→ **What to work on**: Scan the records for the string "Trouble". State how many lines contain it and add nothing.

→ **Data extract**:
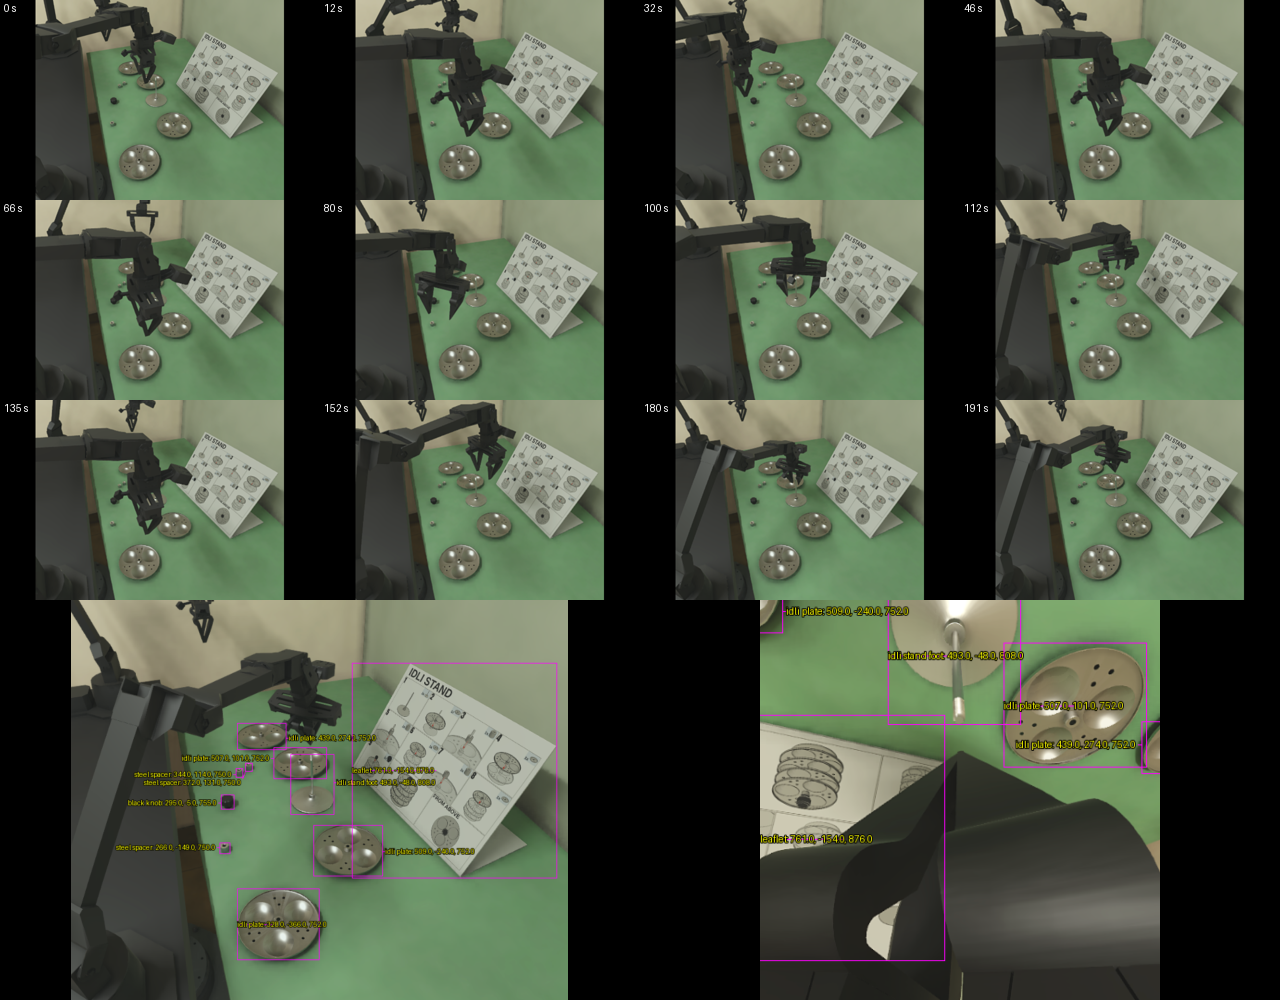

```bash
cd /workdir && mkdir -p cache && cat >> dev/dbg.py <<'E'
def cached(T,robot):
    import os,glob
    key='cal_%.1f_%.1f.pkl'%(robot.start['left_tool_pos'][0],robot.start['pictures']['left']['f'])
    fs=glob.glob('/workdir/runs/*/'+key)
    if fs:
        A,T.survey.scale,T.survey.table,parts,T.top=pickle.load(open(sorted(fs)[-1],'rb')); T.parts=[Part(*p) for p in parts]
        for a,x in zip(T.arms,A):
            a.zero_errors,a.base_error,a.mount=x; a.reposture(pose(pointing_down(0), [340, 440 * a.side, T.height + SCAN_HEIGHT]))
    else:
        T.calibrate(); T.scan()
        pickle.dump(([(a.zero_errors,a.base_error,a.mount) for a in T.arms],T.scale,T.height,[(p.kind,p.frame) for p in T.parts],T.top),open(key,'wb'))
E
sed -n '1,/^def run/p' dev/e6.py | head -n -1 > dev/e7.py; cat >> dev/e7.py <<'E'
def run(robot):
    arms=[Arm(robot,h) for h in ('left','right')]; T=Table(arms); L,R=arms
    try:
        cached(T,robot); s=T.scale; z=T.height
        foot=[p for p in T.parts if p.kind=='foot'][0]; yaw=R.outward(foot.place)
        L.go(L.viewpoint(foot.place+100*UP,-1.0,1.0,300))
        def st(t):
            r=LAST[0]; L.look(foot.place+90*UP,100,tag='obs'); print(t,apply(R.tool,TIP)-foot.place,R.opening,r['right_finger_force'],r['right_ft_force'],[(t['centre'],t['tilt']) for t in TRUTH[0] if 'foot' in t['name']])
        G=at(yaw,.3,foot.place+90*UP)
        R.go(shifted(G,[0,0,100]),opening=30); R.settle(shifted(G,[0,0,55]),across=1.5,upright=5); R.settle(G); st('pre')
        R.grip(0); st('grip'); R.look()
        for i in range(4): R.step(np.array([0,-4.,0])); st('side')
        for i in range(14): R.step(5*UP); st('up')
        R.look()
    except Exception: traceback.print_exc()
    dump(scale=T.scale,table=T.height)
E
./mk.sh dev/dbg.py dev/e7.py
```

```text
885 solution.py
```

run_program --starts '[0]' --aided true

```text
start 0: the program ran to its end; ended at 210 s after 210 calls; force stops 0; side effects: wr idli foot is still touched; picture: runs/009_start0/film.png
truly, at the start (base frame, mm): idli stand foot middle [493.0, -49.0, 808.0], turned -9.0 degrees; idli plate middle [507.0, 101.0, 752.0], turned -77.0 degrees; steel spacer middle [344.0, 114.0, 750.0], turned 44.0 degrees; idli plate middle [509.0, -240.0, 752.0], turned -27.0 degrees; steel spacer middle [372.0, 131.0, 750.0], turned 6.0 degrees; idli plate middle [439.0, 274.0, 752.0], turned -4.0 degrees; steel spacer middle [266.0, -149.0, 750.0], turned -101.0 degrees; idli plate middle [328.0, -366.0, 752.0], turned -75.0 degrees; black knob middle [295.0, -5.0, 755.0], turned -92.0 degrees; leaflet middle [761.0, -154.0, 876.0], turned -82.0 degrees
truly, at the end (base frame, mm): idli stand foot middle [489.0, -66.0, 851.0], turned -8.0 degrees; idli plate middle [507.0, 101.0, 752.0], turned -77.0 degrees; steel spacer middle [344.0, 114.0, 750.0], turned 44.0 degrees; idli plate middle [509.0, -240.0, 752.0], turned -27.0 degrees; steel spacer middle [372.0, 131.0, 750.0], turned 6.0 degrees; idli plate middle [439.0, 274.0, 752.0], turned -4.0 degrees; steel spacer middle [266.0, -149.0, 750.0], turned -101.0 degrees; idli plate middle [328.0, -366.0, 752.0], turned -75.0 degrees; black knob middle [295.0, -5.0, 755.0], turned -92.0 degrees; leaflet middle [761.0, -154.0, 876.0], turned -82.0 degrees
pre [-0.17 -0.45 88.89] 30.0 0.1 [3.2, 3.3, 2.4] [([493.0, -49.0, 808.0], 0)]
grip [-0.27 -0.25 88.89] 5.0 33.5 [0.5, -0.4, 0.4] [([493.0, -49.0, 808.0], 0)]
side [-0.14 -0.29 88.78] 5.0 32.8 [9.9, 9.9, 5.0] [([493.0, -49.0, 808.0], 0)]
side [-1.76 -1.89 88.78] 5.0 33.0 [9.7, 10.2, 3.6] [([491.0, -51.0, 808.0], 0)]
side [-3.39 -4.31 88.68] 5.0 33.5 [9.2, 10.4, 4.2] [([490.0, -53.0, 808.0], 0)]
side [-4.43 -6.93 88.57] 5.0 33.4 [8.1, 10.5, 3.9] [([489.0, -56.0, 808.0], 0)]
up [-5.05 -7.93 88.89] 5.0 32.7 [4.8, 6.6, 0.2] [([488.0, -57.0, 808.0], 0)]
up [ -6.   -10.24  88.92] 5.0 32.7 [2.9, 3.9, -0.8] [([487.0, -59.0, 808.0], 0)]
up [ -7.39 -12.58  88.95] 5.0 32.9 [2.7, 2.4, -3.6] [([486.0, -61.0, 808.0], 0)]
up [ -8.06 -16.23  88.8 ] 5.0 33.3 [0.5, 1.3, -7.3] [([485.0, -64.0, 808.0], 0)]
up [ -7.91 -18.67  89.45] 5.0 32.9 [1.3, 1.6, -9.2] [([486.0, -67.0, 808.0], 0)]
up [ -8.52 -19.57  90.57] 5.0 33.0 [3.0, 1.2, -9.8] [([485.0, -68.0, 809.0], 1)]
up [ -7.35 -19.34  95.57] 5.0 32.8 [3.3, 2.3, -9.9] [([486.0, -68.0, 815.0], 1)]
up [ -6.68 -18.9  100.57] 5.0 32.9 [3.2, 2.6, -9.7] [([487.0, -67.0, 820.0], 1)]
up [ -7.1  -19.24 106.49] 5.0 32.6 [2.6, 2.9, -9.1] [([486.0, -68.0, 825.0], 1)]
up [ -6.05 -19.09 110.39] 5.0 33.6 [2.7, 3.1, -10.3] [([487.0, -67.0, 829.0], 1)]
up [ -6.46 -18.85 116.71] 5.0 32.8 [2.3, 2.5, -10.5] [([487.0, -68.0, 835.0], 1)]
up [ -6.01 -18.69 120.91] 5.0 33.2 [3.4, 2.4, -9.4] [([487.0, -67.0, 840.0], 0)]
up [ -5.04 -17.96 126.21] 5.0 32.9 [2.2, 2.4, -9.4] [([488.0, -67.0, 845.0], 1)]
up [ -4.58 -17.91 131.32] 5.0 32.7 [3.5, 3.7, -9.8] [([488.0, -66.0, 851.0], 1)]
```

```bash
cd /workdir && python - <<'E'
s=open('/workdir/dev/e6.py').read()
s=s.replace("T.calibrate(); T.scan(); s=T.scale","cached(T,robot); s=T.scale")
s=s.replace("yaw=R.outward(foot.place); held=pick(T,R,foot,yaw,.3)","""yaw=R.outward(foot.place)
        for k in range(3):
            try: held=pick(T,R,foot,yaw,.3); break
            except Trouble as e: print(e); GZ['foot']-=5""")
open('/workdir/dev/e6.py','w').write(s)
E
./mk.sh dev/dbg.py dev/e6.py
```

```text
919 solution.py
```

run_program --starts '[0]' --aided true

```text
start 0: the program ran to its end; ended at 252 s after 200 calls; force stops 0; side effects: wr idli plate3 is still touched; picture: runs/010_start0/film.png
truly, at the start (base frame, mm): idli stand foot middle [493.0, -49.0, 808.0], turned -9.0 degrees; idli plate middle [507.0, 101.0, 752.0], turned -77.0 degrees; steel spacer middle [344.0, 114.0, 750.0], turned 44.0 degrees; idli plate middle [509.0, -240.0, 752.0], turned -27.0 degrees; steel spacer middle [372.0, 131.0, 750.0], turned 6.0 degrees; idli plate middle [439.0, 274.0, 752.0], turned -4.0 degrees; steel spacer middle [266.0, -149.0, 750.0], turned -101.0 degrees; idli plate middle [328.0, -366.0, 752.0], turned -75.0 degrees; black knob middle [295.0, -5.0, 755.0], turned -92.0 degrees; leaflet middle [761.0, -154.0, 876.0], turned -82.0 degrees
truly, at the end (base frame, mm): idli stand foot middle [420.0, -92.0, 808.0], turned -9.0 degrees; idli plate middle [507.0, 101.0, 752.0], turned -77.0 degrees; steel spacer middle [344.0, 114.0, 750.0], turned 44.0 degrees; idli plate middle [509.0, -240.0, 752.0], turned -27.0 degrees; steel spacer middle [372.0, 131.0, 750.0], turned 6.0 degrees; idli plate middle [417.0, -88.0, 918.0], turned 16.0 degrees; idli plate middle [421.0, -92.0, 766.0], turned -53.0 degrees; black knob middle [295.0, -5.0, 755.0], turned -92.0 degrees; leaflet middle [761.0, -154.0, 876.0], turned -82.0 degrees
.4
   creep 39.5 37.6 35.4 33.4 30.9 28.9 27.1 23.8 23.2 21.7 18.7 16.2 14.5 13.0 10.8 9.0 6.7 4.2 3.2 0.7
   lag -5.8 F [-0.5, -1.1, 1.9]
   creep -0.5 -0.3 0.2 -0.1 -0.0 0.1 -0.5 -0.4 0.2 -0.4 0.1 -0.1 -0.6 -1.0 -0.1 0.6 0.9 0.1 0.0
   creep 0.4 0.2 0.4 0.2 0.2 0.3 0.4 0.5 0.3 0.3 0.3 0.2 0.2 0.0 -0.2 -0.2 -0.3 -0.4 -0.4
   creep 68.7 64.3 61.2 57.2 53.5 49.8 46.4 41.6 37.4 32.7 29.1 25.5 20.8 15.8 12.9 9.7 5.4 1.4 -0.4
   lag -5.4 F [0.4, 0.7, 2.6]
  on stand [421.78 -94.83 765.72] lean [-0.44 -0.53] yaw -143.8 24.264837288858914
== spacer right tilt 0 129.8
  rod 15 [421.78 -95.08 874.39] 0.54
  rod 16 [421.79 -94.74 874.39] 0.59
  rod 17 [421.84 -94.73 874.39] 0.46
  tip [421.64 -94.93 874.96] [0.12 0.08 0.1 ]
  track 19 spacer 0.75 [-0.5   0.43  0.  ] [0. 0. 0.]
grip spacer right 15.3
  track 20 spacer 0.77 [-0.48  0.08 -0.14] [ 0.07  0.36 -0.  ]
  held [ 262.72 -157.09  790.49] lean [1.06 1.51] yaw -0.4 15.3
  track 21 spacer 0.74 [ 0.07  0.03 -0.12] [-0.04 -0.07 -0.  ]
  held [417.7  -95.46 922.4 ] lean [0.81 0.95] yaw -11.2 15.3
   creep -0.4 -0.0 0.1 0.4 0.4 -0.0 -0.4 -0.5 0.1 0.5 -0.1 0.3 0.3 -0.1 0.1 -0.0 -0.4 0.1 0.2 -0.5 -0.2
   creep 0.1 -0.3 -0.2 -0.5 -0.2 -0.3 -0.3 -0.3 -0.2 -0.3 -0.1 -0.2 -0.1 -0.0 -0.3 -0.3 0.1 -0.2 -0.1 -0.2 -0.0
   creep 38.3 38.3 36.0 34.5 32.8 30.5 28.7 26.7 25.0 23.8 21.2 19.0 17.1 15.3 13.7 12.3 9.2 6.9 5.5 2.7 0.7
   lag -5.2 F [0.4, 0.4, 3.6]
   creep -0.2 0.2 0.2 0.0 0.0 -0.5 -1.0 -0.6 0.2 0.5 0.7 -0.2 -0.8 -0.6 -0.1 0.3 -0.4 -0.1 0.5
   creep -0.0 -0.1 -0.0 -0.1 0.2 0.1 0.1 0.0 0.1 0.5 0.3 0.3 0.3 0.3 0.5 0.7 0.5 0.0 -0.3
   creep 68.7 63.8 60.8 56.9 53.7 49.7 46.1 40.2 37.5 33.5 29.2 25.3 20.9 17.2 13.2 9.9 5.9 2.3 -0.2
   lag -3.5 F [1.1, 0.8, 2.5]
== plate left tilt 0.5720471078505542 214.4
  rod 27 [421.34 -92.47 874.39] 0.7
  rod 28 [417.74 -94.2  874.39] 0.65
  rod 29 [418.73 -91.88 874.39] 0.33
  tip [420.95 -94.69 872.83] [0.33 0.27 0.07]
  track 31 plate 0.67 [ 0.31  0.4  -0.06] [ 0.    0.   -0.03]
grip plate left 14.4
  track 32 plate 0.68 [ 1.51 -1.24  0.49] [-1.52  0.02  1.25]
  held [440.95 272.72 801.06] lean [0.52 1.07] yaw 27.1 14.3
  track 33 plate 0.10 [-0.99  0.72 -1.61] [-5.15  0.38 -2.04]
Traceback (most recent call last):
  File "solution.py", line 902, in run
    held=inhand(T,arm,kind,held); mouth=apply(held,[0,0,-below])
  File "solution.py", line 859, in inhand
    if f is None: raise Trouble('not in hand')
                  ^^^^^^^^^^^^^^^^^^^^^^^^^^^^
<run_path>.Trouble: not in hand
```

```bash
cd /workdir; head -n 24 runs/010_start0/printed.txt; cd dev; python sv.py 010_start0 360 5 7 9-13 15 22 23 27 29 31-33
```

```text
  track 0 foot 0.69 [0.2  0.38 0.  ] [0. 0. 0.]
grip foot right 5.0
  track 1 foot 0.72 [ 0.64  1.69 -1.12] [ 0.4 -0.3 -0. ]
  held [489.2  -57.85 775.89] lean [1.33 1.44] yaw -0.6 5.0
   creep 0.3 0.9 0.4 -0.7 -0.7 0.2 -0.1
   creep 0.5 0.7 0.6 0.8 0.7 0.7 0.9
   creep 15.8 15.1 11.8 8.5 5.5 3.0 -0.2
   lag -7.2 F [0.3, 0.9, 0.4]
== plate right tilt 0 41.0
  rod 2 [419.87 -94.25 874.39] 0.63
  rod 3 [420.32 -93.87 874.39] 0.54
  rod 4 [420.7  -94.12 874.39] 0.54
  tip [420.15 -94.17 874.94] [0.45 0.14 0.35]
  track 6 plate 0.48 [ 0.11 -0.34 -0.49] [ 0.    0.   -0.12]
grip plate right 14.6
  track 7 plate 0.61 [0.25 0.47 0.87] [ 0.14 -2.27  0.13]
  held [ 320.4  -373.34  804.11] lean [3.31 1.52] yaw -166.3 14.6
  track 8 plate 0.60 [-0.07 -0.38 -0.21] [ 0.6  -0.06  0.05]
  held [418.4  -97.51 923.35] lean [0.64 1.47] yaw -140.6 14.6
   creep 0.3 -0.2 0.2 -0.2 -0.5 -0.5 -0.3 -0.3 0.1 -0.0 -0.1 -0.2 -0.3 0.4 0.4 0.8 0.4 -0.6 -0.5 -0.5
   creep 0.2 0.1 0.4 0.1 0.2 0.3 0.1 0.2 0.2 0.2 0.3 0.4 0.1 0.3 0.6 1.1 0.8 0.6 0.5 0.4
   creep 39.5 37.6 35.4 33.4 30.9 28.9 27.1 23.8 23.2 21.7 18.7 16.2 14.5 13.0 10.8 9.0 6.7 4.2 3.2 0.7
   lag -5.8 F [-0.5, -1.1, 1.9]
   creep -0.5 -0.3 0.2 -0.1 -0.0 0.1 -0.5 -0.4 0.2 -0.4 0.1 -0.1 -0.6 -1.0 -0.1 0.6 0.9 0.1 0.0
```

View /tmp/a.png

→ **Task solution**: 3